地代の支払いが滞ってしまったら?
地代ローン
経済状態が不安定となり、景気が回復しないまま長い年月が経っています。
このような状況で、お給料を減らされたり、リストラされて職を失ったりする経験をした方もいるでしょう。
借地の場合、地代の支払いとともに、自己所有建物についても住宅ローンの支払も有している場合があります。
地代は土地を買った場合の返済額よりは少なくなりますが、支払いを2つ抱えて大変という場合もあるでしょう。
そんな場合に、もし地代の支払いを滞らせてしまったらどうなるんだろう、土地を明け渡せと追い出されてしまうのだろうかと不安に思っている方もいると思います。
まず、賃貸借関係には信頼関係破壊の法理という判例理論があります。
これは、賃貸借契約のように長期的に継続する契約においては、たった1回の賃料不払いにより契約を解除することが認められるわけではなく、信頼関係を壊してしまった場合でないと解除できないというものです。
長い間契約が続いていれば、たまたま支払を忘れたとか突然病気になったり、親族に不幸があって支払っている余裕がなかったり、振り込む暇がなかったなんて場合もあるでしょう。

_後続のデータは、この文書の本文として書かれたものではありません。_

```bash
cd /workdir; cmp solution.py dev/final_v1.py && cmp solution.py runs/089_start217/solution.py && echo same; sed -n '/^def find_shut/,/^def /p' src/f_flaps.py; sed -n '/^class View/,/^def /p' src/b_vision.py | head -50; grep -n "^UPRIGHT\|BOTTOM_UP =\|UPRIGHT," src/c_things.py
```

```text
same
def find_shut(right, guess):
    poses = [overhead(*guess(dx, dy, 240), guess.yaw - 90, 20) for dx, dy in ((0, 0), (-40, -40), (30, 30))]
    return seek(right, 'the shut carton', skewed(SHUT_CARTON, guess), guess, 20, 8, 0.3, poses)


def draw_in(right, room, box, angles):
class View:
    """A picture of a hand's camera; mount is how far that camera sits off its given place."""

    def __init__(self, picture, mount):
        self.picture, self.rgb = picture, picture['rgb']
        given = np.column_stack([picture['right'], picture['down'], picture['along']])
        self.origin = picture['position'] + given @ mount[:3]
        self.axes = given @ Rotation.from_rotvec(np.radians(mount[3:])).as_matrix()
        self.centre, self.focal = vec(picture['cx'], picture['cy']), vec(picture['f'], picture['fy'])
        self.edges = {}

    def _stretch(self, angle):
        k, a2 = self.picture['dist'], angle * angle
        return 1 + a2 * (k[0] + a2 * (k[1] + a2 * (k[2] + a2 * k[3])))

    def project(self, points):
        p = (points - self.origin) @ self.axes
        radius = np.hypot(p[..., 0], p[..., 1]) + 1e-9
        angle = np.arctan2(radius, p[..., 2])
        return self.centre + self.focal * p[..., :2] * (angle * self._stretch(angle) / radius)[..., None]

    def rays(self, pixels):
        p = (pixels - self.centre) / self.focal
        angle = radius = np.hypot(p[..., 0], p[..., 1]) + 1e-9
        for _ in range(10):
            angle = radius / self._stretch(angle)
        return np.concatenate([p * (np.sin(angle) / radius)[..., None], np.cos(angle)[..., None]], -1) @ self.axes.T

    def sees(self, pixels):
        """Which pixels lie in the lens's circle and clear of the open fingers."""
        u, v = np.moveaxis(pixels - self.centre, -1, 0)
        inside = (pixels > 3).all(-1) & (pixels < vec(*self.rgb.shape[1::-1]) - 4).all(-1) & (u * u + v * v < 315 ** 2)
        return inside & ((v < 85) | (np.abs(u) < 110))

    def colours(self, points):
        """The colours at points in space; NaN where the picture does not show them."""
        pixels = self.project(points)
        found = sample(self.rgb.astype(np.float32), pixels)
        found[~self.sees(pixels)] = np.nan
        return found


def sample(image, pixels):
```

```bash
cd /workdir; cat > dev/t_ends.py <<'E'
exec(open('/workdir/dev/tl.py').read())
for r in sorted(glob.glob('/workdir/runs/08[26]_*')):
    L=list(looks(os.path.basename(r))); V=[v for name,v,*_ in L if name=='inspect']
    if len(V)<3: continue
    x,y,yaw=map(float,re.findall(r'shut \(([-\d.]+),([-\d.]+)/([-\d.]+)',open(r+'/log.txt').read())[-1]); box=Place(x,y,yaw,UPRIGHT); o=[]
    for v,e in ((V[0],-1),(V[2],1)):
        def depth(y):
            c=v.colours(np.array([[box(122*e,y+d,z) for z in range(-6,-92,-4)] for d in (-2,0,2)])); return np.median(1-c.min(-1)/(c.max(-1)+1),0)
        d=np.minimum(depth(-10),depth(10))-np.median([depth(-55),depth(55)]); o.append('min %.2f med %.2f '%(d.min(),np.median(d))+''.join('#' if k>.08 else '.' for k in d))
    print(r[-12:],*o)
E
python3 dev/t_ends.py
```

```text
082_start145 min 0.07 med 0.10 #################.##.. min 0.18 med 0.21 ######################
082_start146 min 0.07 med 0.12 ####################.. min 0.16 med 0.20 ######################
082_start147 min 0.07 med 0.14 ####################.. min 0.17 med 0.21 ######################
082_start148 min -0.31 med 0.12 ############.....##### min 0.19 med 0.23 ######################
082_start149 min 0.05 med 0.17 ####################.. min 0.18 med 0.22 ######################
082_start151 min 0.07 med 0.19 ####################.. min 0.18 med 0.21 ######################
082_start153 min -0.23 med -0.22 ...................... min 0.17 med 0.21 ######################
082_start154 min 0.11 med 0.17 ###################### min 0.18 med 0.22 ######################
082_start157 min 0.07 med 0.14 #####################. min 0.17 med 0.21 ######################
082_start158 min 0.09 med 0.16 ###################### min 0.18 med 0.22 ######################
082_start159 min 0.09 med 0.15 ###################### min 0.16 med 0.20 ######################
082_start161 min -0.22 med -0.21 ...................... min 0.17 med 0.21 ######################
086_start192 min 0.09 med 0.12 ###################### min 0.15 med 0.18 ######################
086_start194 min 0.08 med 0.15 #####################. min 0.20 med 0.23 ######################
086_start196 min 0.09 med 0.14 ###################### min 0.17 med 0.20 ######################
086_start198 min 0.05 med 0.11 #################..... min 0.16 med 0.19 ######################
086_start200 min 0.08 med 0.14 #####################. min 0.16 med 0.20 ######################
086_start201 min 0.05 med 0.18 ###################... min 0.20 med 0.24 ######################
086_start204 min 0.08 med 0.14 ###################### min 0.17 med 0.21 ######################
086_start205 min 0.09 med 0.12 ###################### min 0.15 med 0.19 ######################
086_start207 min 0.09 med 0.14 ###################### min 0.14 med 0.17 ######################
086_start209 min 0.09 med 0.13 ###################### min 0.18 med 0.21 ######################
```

それまでは毎回きっちり払ってきていたのに、たった1回の不払いや支払遅滞で、契約を解除するなどという大ナタは振るえないということを意味しています。
もっとも、信頼関係が破壊されたというには、借地人と地主ごとに個別に判断がされます。
それには地代の額や地代不払いの回数、借地人の態度や地主側の態度などの事情が、裁判にあたっての判断材料となるのです。
特段の大きな事情がなければ、およそ4ヶ月から6ヶ月程度の滞納があってはじめて、信頼関係の破壊ありと判断されるようです。
信頼関係破壊の事由
一方でたとえば、数年前からゴミ屋敷として有名になるような使い方をしており、地主がさいさん注意や改善を申し入れたにも関わらず、地代も不払いになったという場合、ほんの1ヶ月や2ヶ月程度でも、信頼関係の破壊と判断されるかもしれません。
この点、地代が毎月払いであるなら、これまで不払いがなく地主との間でも大きなトラブルや迷惑をかけていない限り、2~3ヶ月程度であれば契約解除はされないでしょう。
もし年払いである場合は、1回の支払額も大きくなるので、その支払期日から起算して半年から1年程度なら解除されずに済む可能性もあります。
ただ、その間も地主からは督促が入ったり、内容証明郵便などが送付されてくるでしょう。
本来払うべきものを支払えていないわけですから、真摯に対応し、事情を理解してもらい、できるだけ早急に資金を用意できるよう努めましょう。
そうでないと信頼関係破壊の1事由に捉えられてしまいます。
なお、年払いなどまとまった額で納めるのが大変ならば、月払いに変更してもらえるか、地主と話し合いをしてみましょう。
また、地代自体が近隣の相場に比べても高額であるという場合は、地代の減額を申し入れてみましょう。
話し合いがまとまらなければ、借地借家法の11条に基づき地代の減額請求をすることも可能ですがその場合でも、減額の裁判が決定するまでは従前の地代を支払うことが前提になっています。
地代の支払いができない場合は、まず地主ときっちり話し合って、今後もそこに暮らしていけるための方法を共に考えるのが賢明です。